"This award is funded under the American Recovery and Reinvestment Act of 2009 (Public Law 111-5)."
The objective of the research is to improve the distance-throughput product of ultraviolet communication systems by several orders of magnitude so that they may be used as inexpensive short-distance non-directed links, such as for voice and data. The approach taken combines a mix of communication-theoretic methods (modulation, coding, multi-beam transmission) and improved UV technologies (fine-tuned optics, powerful electro-optic devices) to obtain this gain. The research culminates in the development of an experimental testbed demonstrating and validating the concepts.
The novel contribution of this work is the blending of advanced communication techniques with clever optics to improve the link quality and make it suitable for a variety of applications. Previous research efforts have been one-dimensional, focusing on the devices, the physics, or the modulation, and exclusively for military applications. Commercial applications require significantly higher capacity and reliability, and multiple simultaneous users. This research provides a systematic plan for accomplishing this goal, starting with a mathematical description of the channel and ending with a prototype system.

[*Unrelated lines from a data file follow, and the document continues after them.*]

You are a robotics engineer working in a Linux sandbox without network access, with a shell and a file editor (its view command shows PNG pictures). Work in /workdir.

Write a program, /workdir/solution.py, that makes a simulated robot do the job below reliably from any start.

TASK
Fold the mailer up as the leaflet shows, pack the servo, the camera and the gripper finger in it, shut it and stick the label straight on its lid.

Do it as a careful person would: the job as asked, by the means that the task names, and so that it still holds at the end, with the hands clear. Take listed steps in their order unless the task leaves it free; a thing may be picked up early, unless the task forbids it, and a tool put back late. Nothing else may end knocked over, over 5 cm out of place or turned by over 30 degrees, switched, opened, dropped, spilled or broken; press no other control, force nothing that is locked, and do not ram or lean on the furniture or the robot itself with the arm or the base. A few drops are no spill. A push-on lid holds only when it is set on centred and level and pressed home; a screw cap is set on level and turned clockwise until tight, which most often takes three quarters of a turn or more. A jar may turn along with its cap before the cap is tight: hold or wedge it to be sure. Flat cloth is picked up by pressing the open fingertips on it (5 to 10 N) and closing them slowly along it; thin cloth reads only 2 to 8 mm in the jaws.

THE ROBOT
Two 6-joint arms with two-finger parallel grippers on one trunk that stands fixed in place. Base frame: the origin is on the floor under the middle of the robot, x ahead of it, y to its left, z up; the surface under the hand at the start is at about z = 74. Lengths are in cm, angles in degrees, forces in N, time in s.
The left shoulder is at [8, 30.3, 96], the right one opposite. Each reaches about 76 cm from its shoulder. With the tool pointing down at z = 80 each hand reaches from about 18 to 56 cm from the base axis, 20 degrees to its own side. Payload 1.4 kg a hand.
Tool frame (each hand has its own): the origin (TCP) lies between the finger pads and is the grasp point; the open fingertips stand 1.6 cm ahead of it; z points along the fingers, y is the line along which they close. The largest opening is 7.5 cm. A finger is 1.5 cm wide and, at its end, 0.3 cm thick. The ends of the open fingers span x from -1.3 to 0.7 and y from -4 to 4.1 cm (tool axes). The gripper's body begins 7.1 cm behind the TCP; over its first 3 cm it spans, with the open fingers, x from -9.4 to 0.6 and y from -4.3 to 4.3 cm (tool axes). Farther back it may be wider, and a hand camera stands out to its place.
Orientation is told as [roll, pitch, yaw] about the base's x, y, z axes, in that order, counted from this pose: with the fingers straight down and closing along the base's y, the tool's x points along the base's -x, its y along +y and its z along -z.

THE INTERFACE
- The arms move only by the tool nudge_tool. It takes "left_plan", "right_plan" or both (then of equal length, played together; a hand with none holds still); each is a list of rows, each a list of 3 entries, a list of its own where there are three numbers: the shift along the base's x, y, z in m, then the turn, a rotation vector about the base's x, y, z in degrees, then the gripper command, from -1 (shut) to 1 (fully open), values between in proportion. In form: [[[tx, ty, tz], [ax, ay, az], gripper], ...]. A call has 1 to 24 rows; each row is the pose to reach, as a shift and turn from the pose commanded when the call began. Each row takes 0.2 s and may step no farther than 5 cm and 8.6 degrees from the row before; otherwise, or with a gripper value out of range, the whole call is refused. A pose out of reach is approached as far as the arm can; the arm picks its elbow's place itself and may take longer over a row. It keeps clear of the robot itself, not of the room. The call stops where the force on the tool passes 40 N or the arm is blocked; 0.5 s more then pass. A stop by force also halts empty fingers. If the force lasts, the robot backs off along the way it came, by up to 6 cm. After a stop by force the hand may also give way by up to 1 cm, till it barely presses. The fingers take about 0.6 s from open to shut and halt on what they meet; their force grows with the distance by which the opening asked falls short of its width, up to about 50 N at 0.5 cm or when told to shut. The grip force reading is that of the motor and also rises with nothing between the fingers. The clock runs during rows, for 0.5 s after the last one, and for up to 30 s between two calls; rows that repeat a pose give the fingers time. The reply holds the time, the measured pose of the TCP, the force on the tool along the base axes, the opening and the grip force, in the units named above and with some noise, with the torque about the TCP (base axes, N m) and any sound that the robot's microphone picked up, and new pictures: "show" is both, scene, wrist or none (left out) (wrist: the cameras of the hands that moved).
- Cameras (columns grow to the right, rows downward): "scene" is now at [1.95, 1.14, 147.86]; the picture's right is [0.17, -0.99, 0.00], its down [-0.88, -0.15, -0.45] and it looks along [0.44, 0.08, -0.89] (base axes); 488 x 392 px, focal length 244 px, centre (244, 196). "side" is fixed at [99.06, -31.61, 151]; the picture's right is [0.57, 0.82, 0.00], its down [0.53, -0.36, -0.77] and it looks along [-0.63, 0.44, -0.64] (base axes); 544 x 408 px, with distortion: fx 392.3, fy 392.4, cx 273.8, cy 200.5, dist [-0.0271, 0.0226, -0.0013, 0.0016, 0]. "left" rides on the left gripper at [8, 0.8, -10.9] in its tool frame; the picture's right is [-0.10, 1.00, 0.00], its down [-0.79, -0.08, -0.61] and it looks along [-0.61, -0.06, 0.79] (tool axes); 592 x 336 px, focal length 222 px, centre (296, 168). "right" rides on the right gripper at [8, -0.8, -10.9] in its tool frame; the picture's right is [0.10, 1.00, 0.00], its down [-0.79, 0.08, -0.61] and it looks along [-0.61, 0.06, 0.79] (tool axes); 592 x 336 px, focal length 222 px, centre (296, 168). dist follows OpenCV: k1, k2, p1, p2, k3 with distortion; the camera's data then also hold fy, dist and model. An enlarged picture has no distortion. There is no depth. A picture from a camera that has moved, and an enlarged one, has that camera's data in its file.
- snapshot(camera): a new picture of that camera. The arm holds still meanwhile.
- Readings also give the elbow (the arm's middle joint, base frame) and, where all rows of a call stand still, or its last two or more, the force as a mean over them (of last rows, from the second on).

A substantial improvement of the throughput and reliability of ultraviolet communication systems can lead to increased economic and scientific interest in this relatively immature technology. One can envision an explosion of applications currently unserved by inexpensive technology, such as the last-mile broadband connectivity in urban areas, densely-packed wireless sensor networks, and military applications. The research also provides a practical and stimulating medium for the education of graduate and undergraduate students. Undergraduate students of diverse backgrounds are used to design, develop and manage the experimental testbed.